One thing I will say–I really wish a game would let you set up your MC’s personality at the beginning of the game and use that to flavor text while still allowing the big choices/dialogues to be choices. The thing is, for those of us who RP, we know who our character is, so let us tell the author. We don’t need choices to shape personality–fact is, serious people can be sarcastic, stoic people can be friendly, and grumpy people can be soft. Just because their default setting, so to speak, is one way, doesn’t mean that’s the only thing they know. Being able to do this at the start would make RPing some of these games a lot more fun.

15 Likes

Very interesting that you think you may be in the minority, because I thought it would be the majority opinion. We do say “play” instead of “read” here. I’m very much here for the choices rather than the text - unless I’m doing a beta, I skip over a lot of the text.

I also feel like you don’t get the whole story from one playthrough, whereas if I’m going to read something properly I want the whole story, so I will read books carefully but not necessarily choice games.

3 Likes

If I knew what text to skip and what to read just by skimming I’d absolutely do that. But it’s hard to tell where the important information is hiding.

1 Like

I like them for a third reason: I can just buy the entire story and enjoy it instead of dealing with bs mobile monetization

5 Likes

I can say that if I wanted to read more than to play, I would read a novel.

The reason I play IF games is because I enjoy the interactive part of it, a lot of the games here and other sites that I love to be would be big ass noes if they were an actual book instead of an IF.

Mind you, I do love reading, but to me IF and books are completely different experiences, the fact that their medium is that of text doesn’t make them even similar to me, the same way that some people love watching movies but can never get into shows.

Now, with that said, I feel like contrary to what you seem to think, most people that plays these sort of games are here to play, not just read.

8 Likes

It seems like a lot of people include kinetic novels in the same category as choice-based games.
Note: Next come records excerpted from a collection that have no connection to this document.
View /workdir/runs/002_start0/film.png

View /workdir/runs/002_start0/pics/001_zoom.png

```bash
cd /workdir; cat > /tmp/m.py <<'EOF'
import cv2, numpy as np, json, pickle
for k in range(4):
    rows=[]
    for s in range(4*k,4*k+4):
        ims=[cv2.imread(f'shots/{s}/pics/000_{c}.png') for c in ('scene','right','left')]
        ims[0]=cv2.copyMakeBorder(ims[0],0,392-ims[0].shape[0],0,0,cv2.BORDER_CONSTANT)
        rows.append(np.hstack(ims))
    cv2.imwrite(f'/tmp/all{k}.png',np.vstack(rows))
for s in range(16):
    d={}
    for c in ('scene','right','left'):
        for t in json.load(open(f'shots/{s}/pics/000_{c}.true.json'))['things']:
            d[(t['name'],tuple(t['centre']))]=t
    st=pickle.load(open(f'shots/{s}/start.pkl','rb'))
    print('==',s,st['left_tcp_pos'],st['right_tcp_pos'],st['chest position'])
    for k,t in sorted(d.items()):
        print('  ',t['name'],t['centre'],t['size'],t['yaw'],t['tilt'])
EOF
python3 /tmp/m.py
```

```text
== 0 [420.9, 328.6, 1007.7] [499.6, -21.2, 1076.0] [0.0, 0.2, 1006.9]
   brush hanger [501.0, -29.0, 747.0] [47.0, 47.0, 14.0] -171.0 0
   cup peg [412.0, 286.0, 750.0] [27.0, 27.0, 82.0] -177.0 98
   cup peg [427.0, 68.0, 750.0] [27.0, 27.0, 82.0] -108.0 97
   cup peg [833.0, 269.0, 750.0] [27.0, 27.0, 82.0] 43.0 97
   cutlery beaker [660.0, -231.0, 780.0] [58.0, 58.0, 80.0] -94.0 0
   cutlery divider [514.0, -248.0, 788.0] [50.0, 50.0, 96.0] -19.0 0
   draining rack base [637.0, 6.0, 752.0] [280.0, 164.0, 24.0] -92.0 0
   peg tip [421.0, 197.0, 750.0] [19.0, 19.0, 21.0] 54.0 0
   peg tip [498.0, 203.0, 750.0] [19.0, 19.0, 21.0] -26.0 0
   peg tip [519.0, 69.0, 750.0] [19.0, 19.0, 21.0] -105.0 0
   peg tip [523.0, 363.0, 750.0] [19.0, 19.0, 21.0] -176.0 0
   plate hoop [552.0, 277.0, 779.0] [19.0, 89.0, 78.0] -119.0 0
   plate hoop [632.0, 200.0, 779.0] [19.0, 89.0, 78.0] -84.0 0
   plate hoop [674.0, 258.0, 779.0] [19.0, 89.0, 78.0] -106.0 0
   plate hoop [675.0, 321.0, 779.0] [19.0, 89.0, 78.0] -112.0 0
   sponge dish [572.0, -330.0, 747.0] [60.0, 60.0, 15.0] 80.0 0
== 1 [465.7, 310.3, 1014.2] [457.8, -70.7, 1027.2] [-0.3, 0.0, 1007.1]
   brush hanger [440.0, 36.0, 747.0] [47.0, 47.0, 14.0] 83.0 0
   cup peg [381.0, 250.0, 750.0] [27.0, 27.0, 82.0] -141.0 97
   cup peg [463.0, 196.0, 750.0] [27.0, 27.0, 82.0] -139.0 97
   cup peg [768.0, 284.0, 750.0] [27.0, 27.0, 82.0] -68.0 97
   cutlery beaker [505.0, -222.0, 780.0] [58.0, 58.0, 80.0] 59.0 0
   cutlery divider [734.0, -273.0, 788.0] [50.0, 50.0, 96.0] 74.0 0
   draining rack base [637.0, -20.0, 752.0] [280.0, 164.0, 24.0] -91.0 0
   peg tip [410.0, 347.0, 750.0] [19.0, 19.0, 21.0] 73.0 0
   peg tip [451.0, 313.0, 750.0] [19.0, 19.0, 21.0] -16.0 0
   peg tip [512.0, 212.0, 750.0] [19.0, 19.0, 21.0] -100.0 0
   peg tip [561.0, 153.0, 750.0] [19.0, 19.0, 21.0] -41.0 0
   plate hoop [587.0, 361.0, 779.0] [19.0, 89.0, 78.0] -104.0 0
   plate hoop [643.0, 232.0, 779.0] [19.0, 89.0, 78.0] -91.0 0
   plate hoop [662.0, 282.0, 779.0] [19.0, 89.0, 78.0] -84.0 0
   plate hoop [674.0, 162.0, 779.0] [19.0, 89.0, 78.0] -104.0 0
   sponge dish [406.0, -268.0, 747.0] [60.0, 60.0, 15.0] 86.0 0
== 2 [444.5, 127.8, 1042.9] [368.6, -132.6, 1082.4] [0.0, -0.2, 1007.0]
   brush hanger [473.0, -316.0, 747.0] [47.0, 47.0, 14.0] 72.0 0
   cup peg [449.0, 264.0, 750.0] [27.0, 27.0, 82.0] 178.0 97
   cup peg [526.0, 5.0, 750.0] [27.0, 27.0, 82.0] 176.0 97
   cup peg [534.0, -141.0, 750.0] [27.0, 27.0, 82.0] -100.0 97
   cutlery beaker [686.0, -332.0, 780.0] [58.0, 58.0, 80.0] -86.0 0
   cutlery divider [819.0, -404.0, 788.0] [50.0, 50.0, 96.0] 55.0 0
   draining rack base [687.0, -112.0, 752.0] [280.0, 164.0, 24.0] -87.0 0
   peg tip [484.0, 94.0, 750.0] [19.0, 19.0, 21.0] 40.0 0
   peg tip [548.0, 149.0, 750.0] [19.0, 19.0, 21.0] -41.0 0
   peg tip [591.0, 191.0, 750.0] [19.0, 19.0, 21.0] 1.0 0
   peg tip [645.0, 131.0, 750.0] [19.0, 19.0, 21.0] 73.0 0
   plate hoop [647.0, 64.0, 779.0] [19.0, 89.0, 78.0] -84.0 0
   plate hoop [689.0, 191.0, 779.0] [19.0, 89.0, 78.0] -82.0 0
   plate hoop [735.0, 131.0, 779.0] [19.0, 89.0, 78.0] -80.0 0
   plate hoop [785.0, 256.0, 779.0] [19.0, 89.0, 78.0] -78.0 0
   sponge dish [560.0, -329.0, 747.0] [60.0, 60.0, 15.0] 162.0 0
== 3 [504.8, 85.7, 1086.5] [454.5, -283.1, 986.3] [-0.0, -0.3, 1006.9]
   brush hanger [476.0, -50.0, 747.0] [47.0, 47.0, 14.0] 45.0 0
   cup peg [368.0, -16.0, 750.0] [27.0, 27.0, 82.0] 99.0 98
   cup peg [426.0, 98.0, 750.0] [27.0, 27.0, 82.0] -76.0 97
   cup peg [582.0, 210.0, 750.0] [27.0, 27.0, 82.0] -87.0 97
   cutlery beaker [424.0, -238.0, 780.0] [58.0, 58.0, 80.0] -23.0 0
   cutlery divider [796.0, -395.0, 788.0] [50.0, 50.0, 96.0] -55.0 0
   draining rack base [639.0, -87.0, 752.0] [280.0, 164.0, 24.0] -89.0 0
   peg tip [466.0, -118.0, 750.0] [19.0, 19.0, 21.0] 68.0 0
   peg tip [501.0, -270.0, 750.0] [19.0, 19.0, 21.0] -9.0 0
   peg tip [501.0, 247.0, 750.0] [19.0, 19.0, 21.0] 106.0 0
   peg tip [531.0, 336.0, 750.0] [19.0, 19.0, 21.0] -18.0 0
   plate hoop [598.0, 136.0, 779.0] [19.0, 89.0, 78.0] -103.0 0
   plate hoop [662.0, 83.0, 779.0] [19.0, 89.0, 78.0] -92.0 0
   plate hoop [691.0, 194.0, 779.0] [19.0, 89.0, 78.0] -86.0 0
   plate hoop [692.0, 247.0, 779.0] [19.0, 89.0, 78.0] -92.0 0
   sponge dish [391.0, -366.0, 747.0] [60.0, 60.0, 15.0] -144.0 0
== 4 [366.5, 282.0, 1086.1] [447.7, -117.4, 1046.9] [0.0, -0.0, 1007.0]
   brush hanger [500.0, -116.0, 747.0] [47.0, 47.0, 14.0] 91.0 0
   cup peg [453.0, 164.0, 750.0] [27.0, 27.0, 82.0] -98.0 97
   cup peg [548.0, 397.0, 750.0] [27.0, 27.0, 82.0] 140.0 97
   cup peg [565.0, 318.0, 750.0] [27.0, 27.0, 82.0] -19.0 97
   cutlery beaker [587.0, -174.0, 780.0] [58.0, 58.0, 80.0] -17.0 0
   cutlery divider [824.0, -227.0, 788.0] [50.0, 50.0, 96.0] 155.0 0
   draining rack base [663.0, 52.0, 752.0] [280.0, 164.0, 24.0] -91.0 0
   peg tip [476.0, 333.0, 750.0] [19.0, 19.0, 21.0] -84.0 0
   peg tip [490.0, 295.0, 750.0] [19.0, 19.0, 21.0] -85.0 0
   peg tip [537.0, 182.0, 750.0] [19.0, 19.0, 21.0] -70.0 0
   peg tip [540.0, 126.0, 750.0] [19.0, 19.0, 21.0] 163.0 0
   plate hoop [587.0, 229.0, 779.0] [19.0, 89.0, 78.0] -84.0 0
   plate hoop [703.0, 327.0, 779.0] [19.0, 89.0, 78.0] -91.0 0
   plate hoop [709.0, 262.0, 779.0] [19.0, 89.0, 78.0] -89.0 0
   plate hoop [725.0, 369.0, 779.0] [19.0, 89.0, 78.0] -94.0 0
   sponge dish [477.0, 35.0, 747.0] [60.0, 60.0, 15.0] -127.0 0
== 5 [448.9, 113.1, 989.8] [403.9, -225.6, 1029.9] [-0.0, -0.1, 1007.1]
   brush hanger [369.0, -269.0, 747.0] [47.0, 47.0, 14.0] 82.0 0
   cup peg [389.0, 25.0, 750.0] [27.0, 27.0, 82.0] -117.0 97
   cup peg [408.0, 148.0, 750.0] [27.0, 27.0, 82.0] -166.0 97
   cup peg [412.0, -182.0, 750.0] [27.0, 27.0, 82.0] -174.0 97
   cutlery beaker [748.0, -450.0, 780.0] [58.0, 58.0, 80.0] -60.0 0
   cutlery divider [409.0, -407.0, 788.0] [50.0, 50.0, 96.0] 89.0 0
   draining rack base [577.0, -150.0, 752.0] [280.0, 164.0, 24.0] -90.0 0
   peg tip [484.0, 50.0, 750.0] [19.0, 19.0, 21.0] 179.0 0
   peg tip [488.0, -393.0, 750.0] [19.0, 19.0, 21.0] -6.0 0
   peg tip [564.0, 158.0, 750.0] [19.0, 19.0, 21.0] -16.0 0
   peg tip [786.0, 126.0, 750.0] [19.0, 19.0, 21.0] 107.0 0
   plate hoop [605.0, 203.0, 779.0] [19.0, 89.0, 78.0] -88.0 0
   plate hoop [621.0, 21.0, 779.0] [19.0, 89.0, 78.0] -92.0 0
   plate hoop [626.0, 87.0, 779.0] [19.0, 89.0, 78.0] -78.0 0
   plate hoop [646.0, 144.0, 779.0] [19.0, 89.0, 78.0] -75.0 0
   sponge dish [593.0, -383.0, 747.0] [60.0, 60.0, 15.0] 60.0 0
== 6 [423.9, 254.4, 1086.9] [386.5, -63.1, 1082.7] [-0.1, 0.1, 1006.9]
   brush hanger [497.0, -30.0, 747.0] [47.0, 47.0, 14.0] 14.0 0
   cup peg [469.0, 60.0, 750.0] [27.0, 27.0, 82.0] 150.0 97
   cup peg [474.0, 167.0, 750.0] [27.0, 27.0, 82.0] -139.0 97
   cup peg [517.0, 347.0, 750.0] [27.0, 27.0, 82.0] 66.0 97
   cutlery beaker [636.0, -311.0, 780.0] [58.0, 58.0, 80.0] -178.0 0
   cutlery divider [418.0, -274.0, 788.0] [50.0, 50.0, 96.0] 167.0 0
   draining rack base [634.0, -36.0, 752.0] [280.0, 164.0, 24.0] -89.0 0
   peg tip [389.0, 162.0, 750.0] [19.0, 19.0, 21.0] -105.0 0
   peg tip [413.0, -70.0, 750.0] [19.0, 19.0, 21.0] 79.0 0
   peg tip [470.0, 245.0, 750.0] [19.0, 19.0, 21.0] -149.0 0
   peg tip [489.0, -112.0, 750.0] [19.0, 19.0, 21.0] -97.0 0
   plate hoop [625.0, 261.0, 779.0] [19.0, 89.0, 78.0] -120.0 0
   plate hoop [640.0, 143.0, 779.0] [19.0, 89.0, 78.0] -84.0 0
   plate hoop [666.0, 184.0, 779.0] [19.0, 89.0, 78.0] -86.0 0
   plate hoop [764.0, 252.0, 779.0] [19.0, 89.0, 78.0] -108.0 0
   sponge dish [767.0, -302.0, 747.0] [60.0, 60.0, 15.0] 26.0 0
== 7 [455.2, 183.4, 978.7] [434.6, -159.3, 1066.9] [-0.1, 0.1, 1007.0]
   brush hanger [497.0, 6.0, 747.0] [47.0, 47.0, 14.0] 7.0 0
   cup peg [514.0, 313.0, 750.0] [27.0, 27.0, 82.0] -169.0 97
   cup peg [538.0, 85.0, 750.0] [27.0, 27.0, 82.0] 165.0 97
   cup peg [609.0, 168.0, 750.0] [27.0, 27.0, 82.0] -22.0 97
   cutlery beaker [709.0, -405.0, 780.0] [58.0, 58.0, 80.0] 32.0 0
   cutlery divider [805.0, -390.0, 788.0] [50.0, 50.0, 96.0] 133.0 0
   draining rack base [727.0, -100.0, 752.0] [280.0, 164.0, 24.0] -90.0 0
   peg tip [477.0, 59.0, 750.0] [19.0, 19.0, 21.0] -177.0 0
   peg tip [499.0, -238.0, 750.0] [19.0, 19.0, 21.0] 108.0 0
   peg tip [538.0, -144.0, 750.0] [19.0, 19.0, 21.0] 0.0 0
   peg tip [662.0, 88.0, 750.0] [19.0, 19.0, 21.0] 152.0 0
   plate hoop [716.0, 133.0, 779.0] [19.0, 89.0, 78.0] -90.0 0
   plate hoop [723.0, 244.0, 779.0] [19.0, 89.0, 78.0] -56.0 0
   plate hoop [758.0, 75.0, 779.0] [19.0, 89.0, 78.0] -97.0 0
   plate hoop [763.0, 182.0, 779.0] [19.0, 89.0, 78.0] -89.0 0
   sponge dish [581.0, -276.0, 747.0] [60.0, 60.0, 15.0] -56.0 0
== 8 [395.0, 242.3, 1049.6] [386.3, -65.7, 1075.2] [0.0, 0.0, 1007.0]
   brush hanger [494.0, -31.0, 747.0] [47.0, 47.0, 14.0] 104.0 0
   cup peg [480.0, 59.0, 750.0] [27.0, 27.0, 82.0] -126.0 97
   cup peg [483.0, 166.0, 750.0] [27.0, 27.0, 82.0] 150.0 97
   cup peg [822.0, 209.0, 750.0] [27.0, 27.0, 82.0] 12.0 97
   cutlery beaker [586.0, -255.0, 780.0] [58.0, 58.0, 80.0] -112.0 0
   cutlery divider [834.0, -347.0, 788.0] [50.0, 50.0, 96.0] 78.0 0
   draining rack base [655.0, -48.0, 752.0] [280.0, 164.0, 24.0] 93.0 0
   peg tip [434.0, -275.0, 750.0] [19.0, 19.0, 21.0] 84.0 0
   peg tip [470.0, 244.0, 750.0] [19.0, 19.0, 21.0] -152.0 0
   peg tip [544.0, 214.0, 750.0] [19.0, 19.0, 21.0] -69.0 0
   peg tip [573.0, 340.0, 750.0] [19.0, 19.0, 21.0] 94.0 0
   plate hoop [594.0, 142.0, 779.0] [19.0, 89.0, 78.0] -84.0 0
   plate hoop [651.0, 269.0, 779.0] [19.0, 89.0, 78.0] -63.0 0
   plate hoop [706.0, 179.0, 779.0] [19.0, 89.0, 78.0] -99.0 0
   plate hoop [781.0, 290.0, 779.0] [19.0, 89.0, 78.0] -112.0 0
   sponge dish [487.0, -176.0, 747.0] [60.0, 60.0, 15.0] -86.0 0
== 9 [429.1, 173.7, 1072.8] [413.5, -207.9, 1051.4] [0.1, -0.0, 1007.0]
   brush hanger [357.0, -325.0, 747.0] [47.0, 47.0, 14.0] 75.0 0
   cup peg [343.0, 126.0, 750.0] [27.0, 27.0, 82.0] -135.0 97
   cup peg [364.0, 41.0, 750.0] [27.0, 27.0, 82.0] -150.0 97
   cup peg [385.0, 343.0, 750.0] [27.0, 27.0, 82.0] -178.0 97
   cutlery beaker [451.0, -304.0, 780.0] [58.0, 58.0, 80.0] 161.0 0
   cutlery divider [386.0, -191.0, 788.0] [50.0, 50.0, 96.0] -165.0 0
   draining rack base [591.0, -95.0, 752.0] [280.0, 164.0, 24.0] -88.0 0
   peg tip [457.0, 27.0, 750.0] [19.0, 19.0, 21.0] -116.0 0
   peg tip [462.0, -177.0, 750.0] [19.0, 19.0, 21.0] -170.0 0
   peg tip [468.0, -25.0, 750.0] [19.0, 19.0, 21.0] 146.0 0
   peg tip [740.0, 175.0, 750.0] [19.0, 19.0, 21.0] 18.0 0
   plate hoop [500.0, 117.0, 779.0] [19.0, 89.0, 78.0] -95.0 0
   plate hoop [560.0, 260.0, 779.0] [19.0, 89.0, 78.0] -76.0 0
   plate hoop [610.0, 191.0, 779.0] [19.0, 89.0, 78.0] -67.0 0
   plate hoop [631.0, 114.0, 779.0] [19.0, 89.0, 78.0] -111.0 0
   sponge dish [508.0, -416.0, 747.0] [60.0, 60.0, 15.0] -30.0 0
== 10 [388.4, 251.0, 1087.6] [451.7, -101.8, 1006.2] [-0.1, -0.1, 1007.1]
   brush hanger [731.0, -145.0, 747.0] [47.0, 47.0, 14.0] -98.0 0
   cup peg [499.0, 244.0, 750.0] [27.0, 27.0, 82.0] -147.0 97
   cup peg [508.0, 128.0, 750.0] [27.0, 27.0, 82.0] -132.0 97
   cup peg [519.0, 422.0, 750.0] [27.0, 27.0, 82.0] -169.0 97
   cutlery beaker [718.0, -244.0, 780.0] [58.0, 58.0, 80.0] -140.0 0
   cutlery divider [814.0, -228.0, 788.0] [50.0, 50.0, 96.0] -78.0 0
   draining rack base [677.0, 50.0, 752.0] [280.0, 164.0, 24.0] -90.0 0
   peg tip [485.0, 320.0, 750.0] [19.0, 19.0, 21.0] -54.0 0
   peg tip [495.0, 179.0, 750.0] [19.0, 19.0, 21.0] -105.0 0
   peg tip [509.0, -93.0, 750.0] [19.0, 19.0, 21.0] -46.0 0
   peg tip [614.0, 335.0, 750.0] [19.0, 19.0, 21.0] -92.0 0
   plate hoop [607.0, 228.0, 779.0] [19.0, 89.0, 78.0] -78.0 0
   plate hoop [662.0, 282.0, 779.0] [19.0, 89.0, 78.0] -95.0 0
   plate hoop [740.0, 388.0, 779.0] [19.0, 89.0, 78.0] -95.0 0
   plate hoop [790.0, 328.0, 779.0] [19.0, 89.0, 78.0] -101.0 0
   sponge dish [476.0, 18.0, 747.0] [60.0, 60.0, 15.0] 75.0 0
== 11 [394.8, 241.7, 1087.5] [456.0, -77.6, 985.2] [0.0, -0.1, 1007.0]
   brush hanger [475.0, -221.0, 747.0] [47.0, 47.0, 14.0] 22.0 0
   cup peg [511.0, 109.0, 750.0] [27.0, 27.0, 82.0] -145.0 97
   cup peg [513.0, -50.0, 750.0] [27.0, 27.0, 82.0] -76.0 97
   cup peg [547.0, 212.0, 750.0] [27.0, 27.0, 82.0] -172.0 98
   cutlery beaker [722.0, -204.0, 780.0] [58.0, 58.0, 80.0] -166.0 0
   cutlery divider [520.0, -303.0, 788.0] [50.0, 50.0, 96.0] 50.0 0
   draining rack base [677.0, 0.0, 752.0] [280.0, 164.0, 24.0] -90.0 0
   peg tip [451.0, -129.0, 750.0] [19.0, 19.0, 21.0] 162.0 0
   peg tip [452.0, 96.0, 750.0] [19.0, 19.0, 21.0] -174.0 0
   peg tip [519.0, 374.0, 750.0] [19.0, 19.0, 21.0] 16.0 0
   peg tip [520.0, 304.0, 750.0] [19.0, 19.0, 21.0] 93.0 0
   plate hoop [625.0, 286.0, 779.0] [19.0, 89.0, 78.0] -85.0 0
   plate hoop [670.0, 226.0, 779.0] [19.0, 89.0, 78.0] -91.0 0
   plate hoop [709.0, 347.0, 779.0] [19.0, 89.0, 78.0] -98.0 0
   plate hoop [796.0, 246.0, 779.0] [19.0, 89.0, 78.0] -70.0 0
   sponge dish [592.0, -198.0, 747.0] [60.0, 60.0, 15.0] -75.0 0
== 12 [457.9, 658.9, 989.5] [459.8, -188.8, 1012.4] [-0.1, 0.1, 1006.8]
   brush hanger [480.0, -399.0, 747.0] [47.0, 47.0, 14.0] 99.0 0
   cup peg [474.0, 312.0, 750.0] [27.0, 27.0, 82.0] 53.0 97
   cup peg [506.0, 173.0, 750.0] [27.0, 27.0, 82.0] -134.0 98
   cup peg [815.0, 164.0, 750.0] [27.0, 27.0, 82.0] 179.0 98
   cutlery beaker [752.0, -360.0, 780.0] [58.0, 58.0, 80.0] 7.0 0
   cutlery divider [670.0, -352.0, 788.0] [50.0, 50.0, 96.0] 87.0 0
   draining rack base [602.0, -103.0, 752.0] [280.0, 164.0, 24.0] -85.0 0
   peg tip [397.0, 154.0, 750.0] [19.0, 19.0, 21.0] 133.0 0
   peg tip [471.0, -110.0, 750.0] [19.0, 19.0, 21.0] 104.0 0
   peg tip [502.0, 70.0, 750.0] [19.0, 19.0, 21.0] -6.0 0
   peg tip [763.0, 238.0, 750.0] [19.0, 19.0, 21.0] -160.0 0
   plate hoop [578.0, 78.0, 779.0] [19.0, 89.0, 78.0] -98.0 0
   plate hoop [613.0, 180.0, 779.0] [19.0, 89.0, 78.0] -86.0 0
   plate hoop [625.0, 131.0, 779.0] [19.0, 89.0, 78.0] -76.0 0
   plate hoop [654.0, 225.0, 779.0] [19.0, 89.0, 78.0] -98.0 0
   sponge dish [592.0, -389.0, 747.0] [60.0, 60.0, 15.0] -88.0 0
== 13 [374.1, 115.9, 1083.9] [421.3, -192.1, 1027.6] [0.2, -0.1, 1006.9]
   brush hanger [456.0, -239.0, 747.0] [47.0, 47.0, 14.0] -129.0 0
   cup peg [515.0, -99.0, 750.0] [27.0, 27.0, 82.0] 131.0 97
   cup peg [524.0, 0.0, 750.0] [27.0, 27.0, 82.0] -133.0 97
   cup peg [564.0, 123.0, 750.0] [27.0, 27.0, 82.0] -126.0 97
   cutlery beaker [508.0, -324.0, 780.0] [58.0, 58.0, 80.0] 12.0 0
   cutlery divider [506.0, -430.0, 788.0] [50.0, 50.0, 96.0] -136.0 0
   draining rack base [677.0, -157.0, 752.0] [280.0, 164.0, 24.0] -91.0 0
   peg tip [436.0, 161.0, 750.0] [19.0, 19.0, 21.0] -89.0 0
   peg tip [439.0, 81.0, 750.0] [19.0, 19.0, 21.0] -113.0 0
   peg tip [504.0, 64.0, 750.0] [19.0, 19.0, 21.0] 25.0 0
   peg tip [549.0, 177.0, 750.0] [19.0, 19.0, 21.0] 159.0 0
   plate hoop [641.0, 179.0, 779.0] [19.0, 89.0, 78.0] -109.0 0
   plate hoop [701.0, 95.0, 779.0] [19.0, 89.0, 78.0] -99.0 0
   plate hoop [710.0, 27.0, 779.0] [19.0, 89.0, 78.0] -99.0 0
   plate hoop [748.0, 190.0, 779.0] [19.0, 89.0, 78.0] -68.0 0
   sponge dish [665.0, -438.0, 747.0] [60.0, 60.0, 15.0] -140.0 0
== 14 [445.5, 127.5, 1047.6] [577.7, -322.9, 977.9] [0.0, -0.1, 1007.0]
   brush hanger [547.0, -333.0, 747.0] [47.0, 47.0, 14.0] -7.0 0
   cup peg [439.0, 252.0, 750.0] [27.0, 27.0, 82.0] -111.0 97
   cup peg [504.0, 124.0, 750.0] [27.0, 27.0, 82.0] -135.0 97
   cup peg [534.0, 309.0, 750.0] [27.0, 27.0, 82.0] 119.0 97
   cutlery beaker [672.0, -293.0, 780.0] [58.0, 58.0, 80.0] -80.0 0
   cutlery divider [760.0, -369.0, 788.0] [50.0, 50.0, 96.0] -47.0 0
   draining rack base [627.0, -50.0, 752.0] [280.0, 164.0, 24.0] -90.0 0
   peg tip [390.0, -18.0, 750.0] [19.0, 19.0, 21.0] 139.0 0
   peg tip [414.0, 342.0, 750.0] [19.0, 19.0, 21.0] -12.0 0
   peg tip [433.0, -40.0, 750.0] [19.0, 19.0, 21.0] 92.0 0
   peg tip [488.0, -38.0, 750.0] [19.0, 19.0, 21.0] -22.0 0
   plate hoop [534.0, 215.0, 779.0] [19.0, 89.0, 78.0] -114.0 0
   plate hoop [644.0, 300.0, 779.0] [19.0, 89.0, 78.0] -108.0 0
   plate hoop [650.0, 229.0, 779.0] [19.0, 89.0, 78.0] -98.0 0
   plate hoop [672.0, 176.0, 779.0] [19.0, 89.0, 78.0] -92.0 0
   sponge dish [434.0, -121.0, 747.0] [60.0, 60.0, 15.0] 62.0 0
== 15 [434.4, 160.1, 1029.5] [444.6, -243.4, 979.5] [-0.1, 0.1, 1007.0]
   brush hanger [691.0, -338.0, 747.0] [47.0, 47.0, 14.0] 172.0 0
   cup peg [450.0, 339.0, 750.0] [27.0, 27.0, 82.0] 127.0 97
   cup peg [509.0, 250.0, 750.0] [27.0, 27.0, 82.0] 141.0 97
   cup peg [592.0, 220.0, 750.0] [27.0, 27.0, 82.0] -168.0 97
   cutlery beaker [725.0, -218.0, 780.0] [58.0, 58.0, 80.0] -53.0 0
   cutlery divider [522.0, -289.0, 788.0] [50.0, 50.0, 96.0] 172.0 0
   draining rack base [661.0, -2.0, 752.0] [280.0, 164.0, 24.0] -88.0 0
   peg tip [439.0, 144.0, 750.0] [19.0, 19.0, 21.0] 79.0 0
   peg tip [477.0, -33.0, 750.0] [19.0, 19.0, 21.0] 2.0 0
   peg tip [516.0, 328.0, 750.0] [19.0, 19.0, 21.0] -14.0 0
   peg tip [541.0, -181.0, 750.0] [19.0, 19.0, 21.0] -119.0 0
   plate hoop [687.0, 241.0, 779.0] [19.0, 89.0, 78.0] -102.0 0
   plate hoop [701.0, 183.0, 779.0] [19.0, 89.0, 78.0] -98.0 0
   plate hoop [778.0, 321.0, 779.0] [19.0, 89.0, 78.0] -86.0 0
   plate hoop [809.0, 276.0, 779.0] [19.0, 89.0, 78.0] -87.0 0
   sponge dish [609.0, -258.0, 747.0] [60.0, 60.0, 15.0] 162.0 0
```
Perhaps not here on CoG though, since almost every Choicescript game does actually have choices that do something.

3 Likes

I think one can do absolutely incredible stylistic things with an interactive novel that aren’t possible with traditional books, but in my opinion, a good story game where I can feel like the main character within the game’s boundaries are much better than powerplaying big MCs or totally hijacking the story to suit one’s needs.

I love to see the unique world within someone else’s imagination come to life in my own mind. If I wanted to play strategy, or warfare, or whatever other sort of games, I would go and play something with graphics where the imagination bit is done for me. I can never see interactive novels as predominantly games - they are novels that act like them. That’s all.

9 Likes

Omg not me, I feel so incredible cheated whenever I play a visual novel and there’s like, one choice every 2 hours. I would definitely not enjoy a kinetic novel AT ALL lmao.